FIRST AMENDMENT TO AMENDED AND RESTATED INVESTOR RIGHTS AGREEMENT
Exhibit 10.4
FIRST AMENDMENT
TO
AMENDED AND RESTATED INVESTOR RIGHTS AGREEMENT
THIS FIRST AMENDMENT TO AMENDED AND RESTATED INVESTOR RIGHTS AGREEMENT (this Amendment) is made on October 14, 2010 by Five Below, Inc., a Pennsylvania corporation (the Company), to the Amended and Restated Investor Rights Agreement, dated September 1, 2010 (the Agreement), among the Company, the Investors and certain other equity holders of the Company. Capitalized terms used and not defined herein shall have the meanings ascribed to them in the Agreement.
WHEREAS, pursuant to the terms of the Investment Agreement, dated September 1, 2010, by and among the Company, the Purchasers (as defined therein), and the other parties thereto (as amended, the Investment Agreement), the Purchasers made an equity investment in the Company in exchange for shares of Series A 8% Convertible Preferred Stock of the Company, $0.01 par value per share, on the date hereof, which is the Effective Date for purposes of the Agreement;
WHEREAS, Section 5.3 of the Agreement provides that the Company, without the consent of any other parties to the Agreement, may amend (i) Exhibit A to the Agreement to update the list of Holders, Series A Preferred Shareholders and Significant Common Shareholders, as they exist on the Effective Date after giving effect to all of the transactions described in the Investment Agreement, and (ii) the definition of Significant Common Shareholders to set forth the actual number of shares representing 3% of the total Equity Securities outstanding as of the closing of the transactions contemplated by the Investment Agreement, assuming the conversion of all Equity Securities; and
WHEREAS, pursuant to the terms of this Amendment, the Company desires to amend the Agreement in accordance with Section 5.3 of the Agreement.
NOW, THEREFORE, intending to be legally bound hereby, the Company hereby amends the Agreement as follows:
1. Amendment to Exhibit A. The information reflected in Exhibit A to the Agreement is hereby deleted in its entirety and replaced with the information set forth in Annex 1 hereto.

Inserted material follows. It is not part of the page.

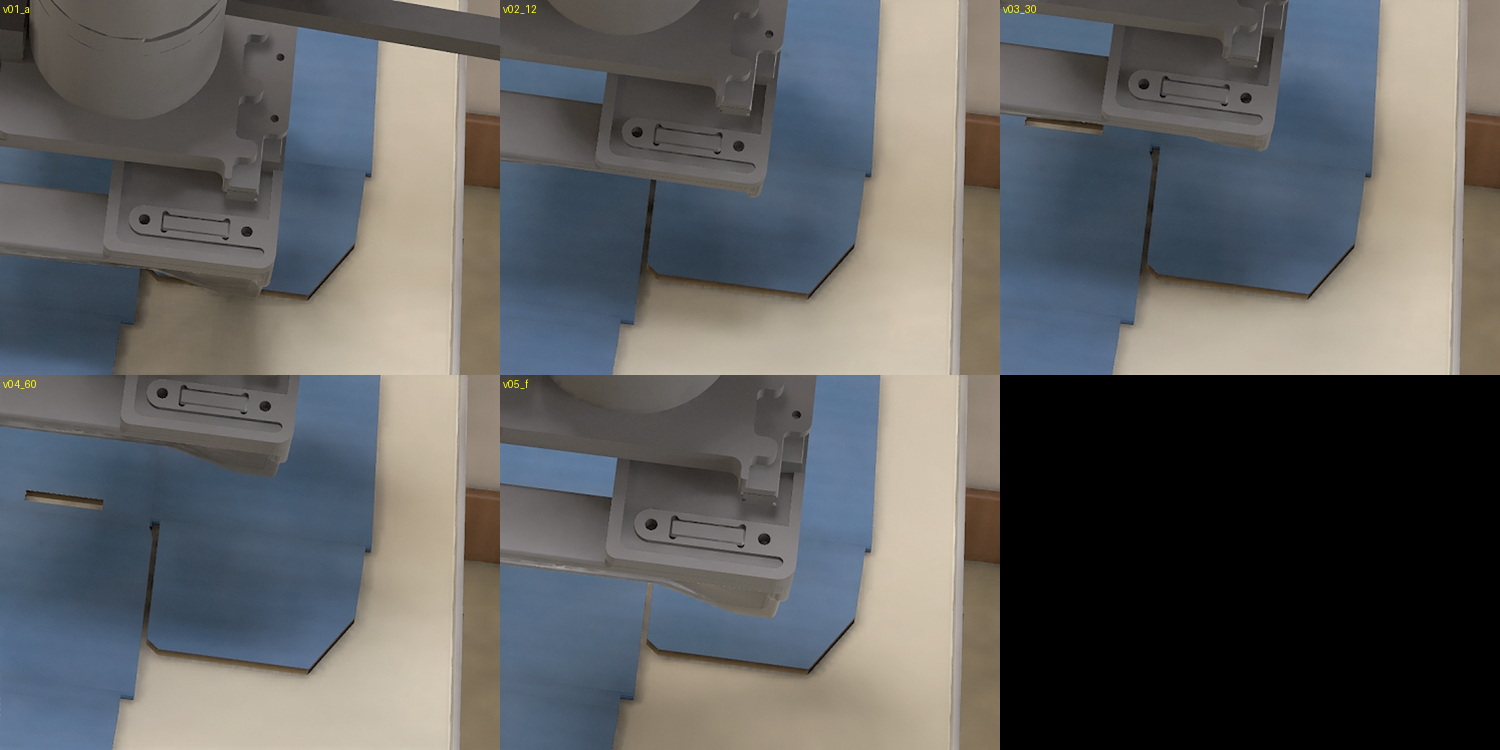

2. Amendment to Definition of Significant Common Shareholder. Section 1.1 of the Agreement is hereby amended by deleting the definition of Significant Common Shareholder in its entirety and replacing it with the following:
Significant Common Shareholder shall mean (i) until the first anniversary of the closing of the transactions contemplated by the Investment Agreement, provided that if as of such date there are any outstanding indemnity claims under the Investment Agreement, until the date on which the last remaining outstanding indemnity claim is finally resolved, any Holder listed under the heading Significant Common Shareholders on the Schedule of Holders and any Person who hereafter becomes a permitted transferee of such Holder and executes and delivers a Joinder Agreement to the Company, and (ii) at any time thereafter, any Holder that alone (or together with any Person who hereafter becomes a permitted transferee of such Holder) owns at least 4,073,362 shares of Common Stock, subject to equitable adjustment upon any reverse or forward stock split or similar transaction by the Company.
3. Effectiveness and Other Provisions of the Agreement. This Amendment shall be effective as of the date hereof. Except as expressly amended hereby, the provisions of the Agreement are and shall remain in full force and effect.
4. Governing Law. This Amendment shall be governed by the laws of the Commonwealth of Pennsylvania.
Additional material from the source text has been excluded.